Posted: January 21, 2011 - 6:42pm
Brainerd Dispatch/ Brian S. Peterson
Levi (left) and Casey Christianson of Breezy Point have developed a product they hope will help revolutionize tip-up ice fishing. They were planning to tout IFishPro at their booth at Saturday’s Brainerd Jaycees $150,000 Ice Fishing Extravaganza.

Participants come from around the country - and the world - for this, the Brainerd Jaycees $150,000 Ice Fishing Extravaganza.

Levi and Casey Christianson come from Breezy Point. But their creation is well-traveled - from their creative minds to China and, ultimately, back to the Brainerd lakes area via boat and truck, with road trips to places like Cromwell and Ashland, Wis., on the side.

Their journey to get here - in a vendor's booth Saturday on Gull Lake's Hole-in-the-Day Bay during the Extravaganza - has been equally as lengthy. And while the Christiansons' IFishPro tip-up ice-fishing setup has been about two years in the making, it seems more like a lifetime.

In a way, it has been.

The brothers - Levi, 21, and Casey, 20, both Pequot Lakes High School graduates and students at Central Lakes College in Brainerd - are lifelong fishermen, growing up on Upper Cullen Lake. Among their annual fishing trips growing up was an ice-fishing excursion to Lake of the Woods. It was there, years ago, that they first thought about making a better tip-up.

Ice anglers know all about tip-ups - those ice-fishing rigs that are similar in appearance to a lid on a 5-gallon bucket. They fit nicely over an ice-fishing hole, with a flag that pops up when there's a fish on. Well, that's the idea.

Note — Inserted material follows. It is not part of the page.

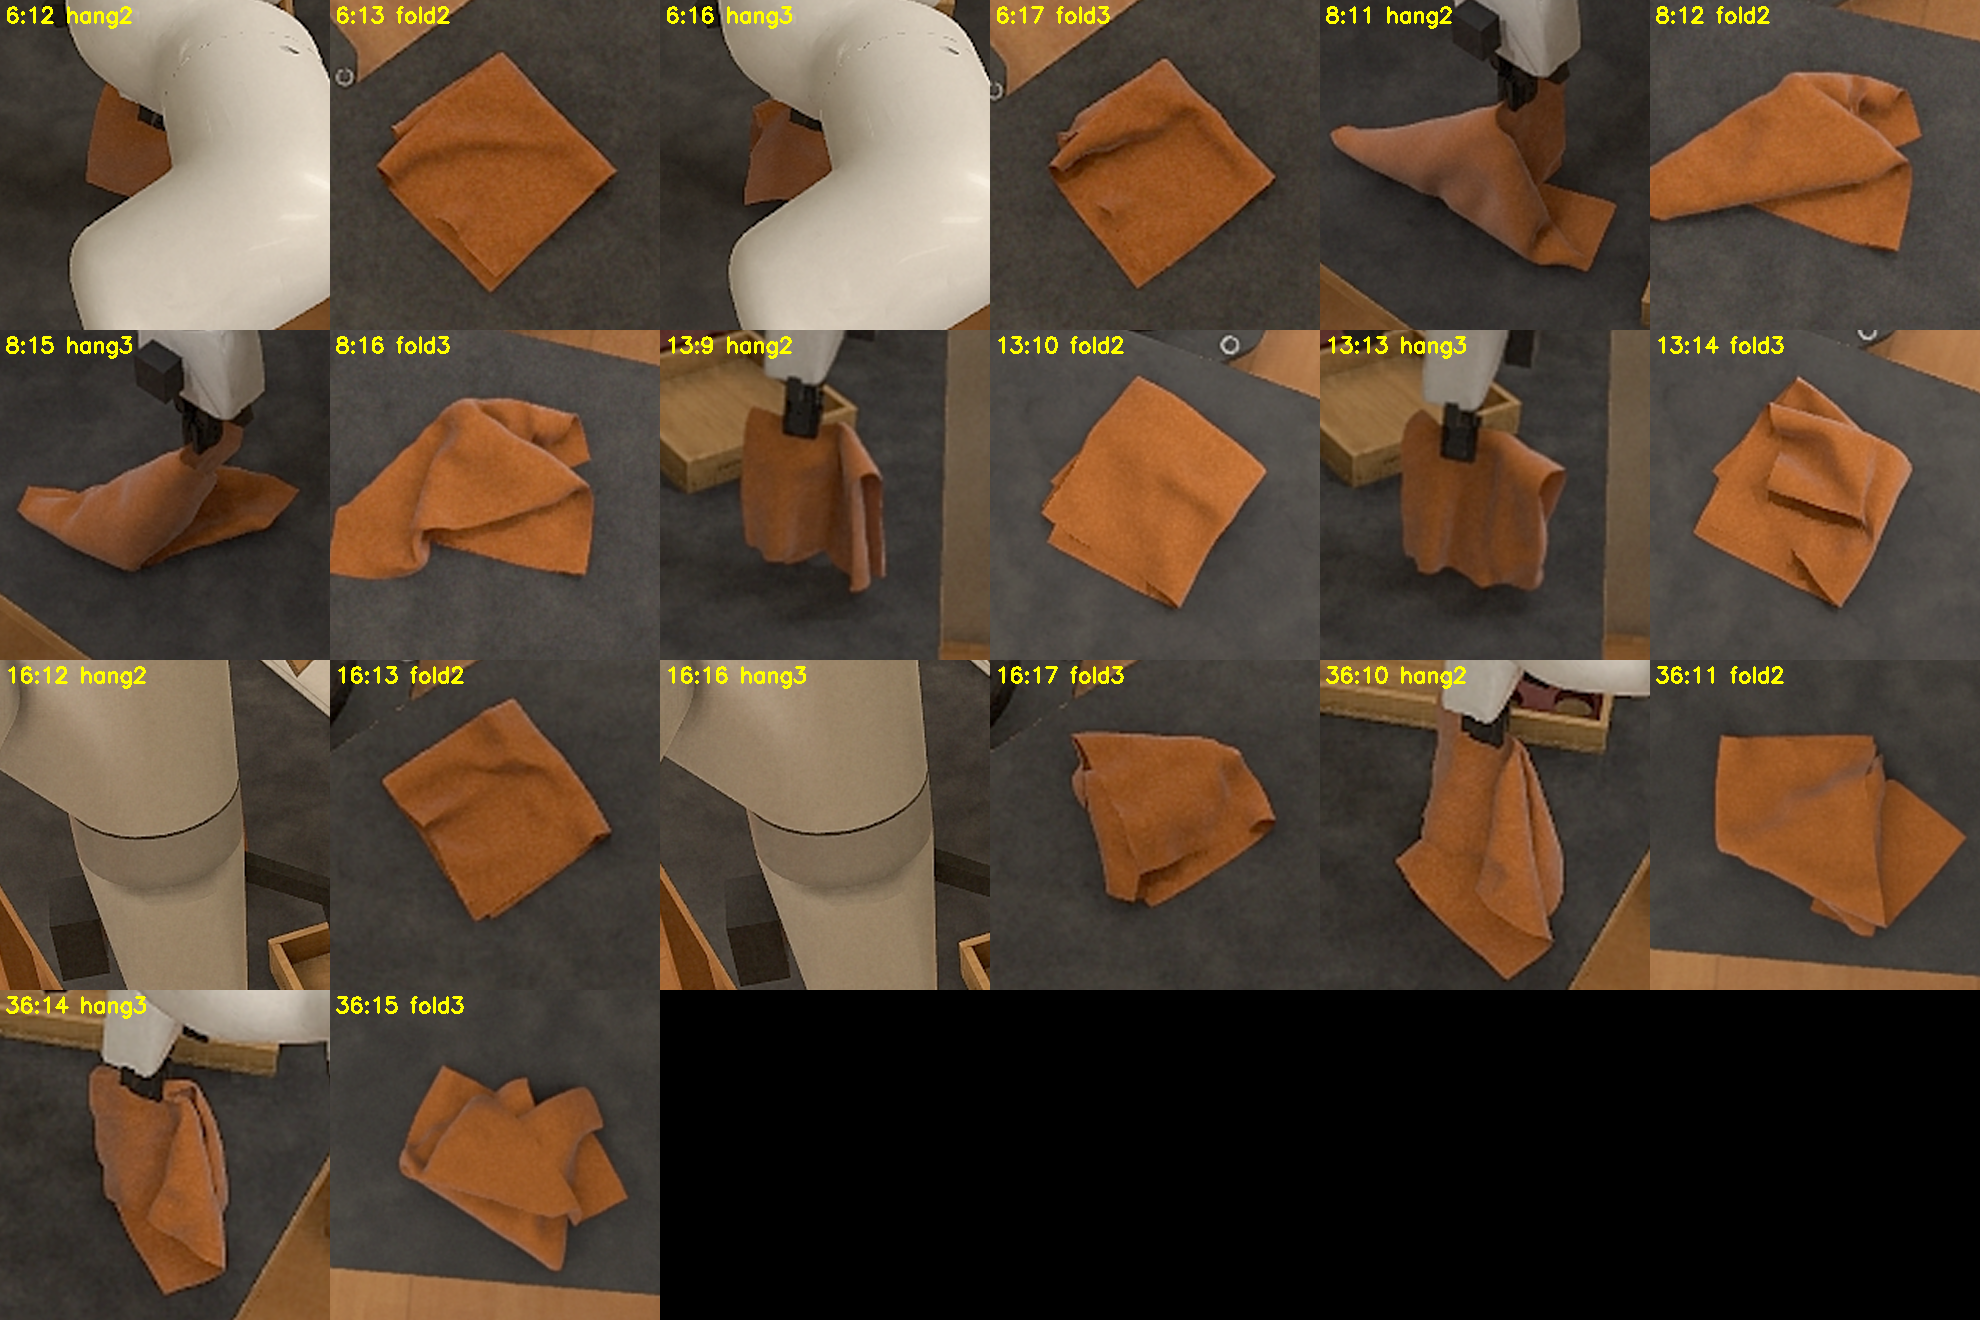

Still, the concept is a popular one, with more and more tip-ups popping up at the Extravaganza each year. With tip-ups, anglers don't need to be as hands-on as they would with a traditional ice-fishing setup, allowing them to, well, concentrate on other things. A popular scenario is for anglers to fish in the comfort of their fishing shanty, with a tip-up a short distance away, usually within sight from a shanty window. Only when the flag pops up does the angler need to pay a tip-up much attention.

But more often than not, because of the rustic setup of a typical tip-up, it's a false alarm - it doesn't take much to trip the trigger and spring the flag.

The Christiansons knew that frustration and, about two years ago, finally decided to try their hand at improving on the decades-old tip-up setup while also incorporating a rod-and-reel experience (traditional tip-ups employ hand-over-hand "reeling").

"We were up ice fishing at Lake of the Woods. We were catching fish and my little brother hooked into a fish. He was bringing it in hand-over-hand and screwed up ... The fish wanted to run and there's no drag when you fish hand-over-hand," Levi said.

And so IFishPro was born. Or at least the concept for an ultimate tip-up setup. In the months to follow, there was much experimentation and many prototypes, with countless hours spent in the family shop and on the ice on Upper Cullen.

Unique features of the IFishPro include an adjustable rod holder, an easier-to-see double flag, a trigger with three tension settings, a bend in the flag rod that the brothers say helps eliminate false alarms and a high rear base that serves as a snowbreaker of sorts.

"The first (prototype) was kind of a joke," Levi said. "It didn't work as expected. The trigger and flag froze. Another problem was without the bend in the flag. And the double flag was one of the last-minute changes. We spent a lot of hours in that shop.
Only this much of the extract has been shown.